3. There is an endless supply of inexpensive fossil fuels .

In response, however, one is compelled to ask:

1. How will the world’s poor will be lifted up by capitalism when the premier of this province is in emergency scramble mode in response to the Russia/Saudi oil price spat together with the additional economic threat that the World Health Organization declared today that COVID-19 is now a pandemic?

2. How does Mr. Thacker explain the existence of oceanic dead zones directly related to chemical fertilizers?

https://serc.carleton.edu/microbelife/topics/deadzone/index.html

3. How is it that Mr. Thacker omits the fact that the supply of fossil fuels is finite and comes with extensive hidden costs?

http://needtoknow.nas.edu/energy/energy-costs/sustainability/

http://needtoknow.nas.edu/energy/learn-more/hidden-costs/

Indeed, the poor of the world can be fed, but not utilizing a food system based based on capitalism and free market ideology. This is clearly demonstrated by the fact that poverty impacts 4.9 million people in Canada in households where access to adequate and nutrient dense food is a substantial issue.

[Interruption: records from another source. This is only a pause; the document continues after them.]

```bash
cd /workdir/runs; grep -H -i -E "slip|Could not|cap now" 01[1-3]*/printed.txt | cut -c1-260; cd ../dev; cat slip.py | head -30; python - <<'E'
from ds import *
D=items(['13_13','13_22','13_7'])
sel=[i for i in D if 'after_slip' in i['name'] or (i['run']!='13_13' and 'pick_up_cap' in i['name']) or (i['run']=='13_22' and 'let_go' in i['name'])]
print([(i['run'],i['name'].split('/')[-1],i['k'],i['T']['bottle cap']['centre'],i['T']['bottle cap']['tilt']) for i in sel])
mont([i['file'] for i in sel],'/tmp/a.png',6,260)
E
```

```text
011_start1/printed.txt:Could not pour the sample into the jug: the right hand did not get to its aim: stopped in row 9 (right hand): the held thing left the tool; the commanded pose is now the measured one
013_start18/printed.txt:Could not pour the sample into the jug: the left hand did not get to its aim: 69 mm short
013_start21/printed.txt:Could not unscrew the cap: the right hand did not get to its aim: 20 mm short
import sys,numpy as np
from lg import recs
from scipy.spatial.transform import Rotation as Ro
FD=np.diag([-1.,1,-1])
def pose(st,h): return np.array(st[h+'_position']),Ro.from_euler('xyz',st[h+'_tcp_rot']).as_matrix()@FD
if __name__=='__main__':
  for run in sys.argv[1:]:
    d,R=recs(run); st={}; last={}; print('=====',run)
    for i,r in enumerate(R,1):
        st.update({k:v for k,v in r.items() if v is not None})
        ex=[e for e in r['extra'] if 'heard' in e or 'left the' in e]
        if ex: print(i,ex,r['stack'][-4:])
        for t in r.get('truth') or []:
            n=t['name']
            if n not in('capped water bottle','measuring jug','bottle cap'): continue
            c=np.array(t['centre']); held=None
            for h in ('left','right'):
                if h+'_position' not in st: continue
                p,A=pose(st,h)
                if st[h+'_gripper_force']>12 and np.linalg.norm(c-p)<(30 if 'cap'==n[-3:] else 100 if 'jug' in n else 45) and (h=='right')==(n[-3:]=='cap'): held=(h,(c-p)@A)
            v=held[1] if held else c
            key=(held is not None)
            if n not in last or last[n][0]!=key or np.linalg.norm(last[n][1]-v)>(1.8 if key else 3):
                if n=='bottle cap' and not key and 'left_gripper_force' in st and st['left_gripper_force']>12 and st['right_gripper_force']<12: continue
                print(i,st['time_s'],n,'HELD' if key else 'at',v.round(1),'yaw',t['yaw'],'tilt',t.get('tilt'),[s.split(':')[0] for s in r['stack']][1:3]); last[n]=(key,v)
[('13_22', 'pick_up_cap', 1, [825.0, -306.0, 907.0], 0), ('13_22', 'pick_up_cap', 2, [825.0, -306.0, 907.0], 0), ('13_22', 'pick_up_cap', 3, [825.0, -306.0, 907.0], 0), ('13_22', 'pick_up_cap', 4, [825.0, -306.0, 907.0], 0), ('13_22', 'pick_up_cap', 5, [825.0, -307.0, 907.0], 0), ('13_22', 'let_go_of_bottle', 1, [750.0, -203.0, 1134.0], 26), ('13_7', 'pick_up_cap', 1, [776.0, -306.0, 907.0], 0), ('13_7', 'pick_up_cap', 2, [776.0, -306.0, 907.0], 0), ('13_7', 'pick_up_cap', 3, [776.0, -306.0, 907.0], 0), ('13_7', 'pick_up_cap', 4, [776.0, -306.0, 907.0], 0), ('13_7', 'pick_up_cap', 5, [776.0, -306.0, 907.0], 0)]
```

http://www.cwp-csp.ca/poverty/just-the-facts/

https://foodshare.net/about/food-justice/

https://monthlyreview.org/product/agriculture_and_food_in_crisis/

To suggest. as Mr Thacker has, that divesting in fossil fuel energy is a ‘sacrifice’ is unsupported. It also serves to invite discussion on the moral and ethical basis of such a statement and raises the question of who is sacrificing what?

Finally, Mr. Thacker’s name calling (idealistic know-nothings) fails to refute scientific arguments regarding climate change and environmental degradation. In name calling, Mr. Thacker has merely characterised those he disagrees with. Characterisation is not an argument. Furthermore, it does not validate his position. In other words, Mr. Thacker’s assertions/argument may be viewed as invalid.

Tris Pargeter

Thorough and excellent IMO.
This pandemic SHOULD put some things in perspective one would think, but that can’t be counted on of course, not with these blockheads, any more than unfolding disasters of climate change can.
My only disagreement is that name-calling renders all assertions “invalid.” That’s simply not true.